Tuesday, December 19, 2006

It's 1:20 a.m., and I should honestly be in bed, because Caleb and I are going shopping tomorrow to get me some new clothes. I have spent the last two hours writing what I feel to be an amazing, intense poem. However, because of the circumstances, I'm not going to post it. If you wish to read the poem, just email me at ajbarnhart@yahoo.com.

I had some really good talks with Dylan last night after the 3rd Place Gift Exchange. He made me think through some things, and he gave me room to vent. I talked to Trista online for about an hour last night. We talked about all sorts of things. I cuddled with Doogie beside the fireplace (no matter what's going on, he's there for me; and, no, this is none of that Lev 18 crap).

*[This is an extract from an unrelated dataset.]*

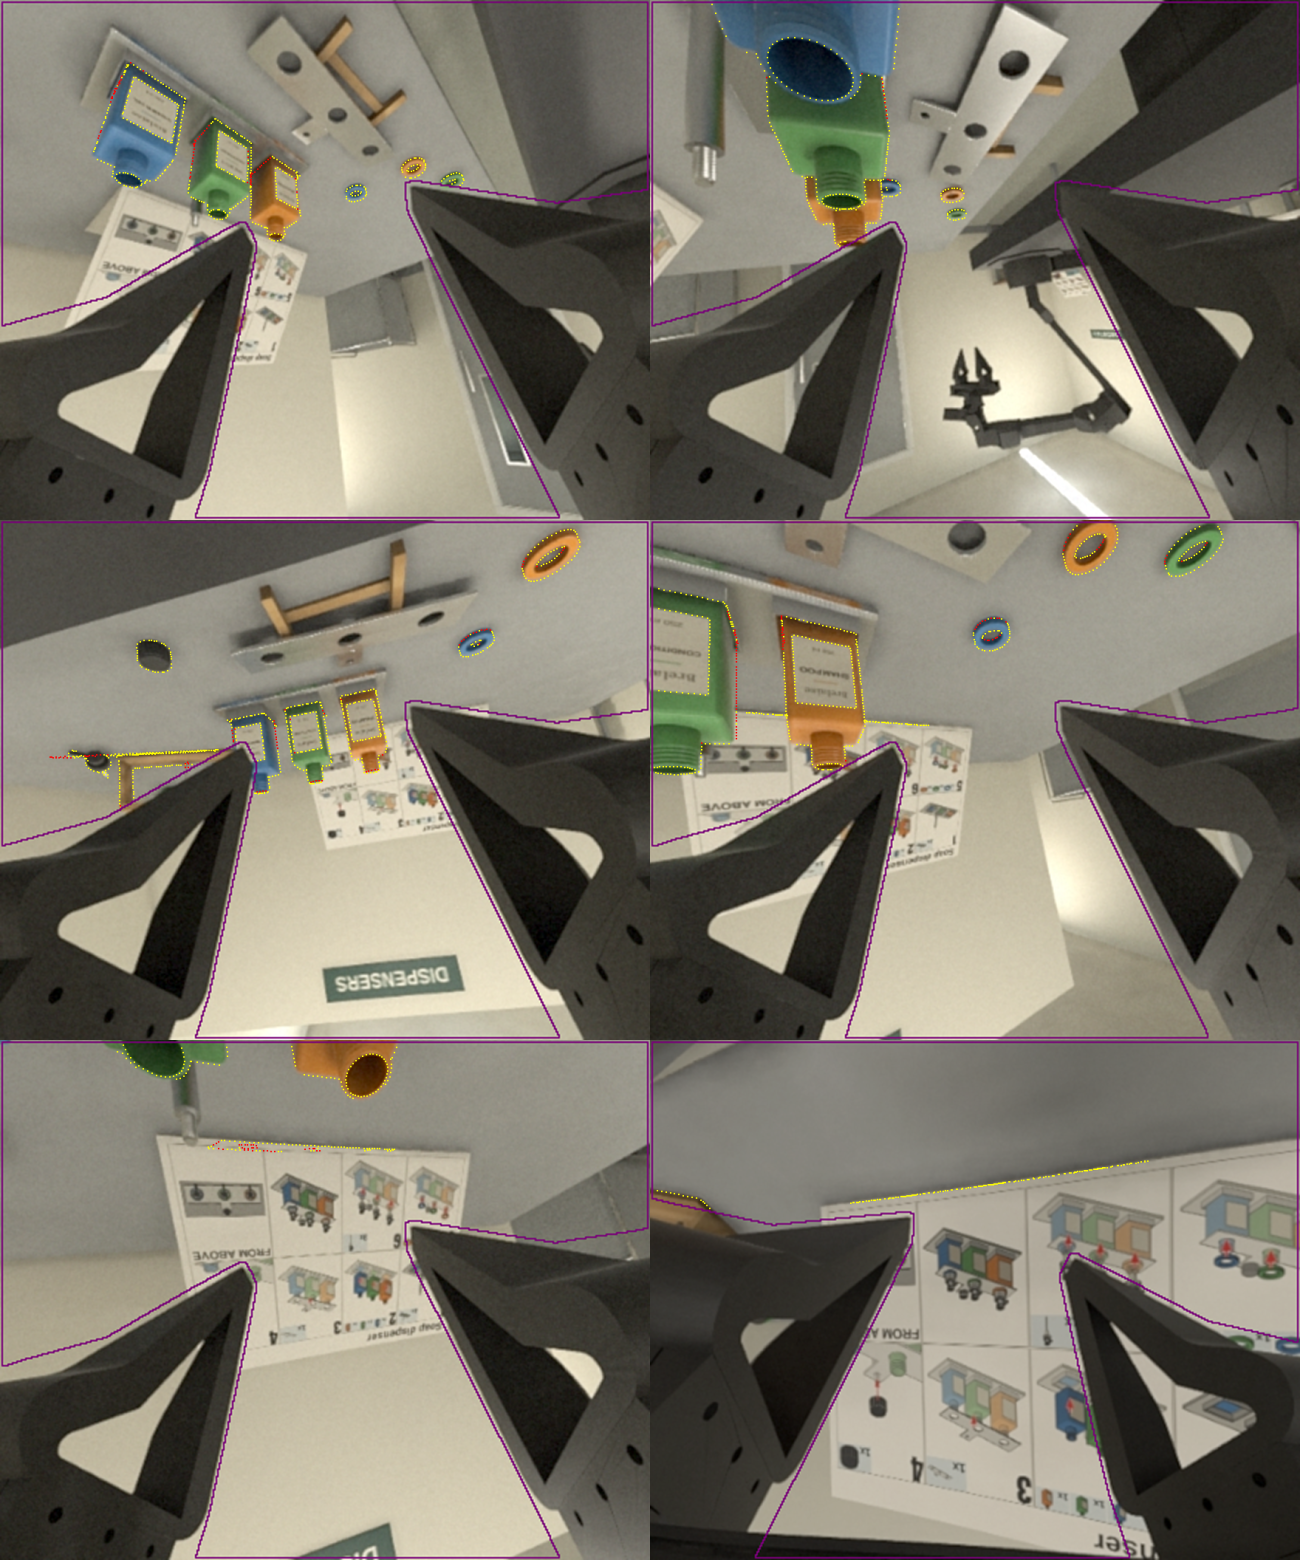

I find myself at a crossroads in my life. It's really not that pleasant. It's not so much a crossroads in the physical realm or the spiritual realm, but a crossroads in the romantic realm. I am faced with two different paths, each marked with their own obstacles. Which one will I choose?

I am gaining weight because of depakote. It's a sad story. I guess I'll really have to do the whole organic-dieting thing, fueled by desperation.

Some biblical texts that have really been inspiring me lately are Hosea 13-14 and Joel 2. Check them out. Study them. Meditate upon them. Live them. They're very convicting, heart-wrenching, yet inspiring and hopeful. It makes you see that no matter how severe God's wrath/justice/discipline or judgment is, His grace, mercy, forgiveness, and love is so much greater.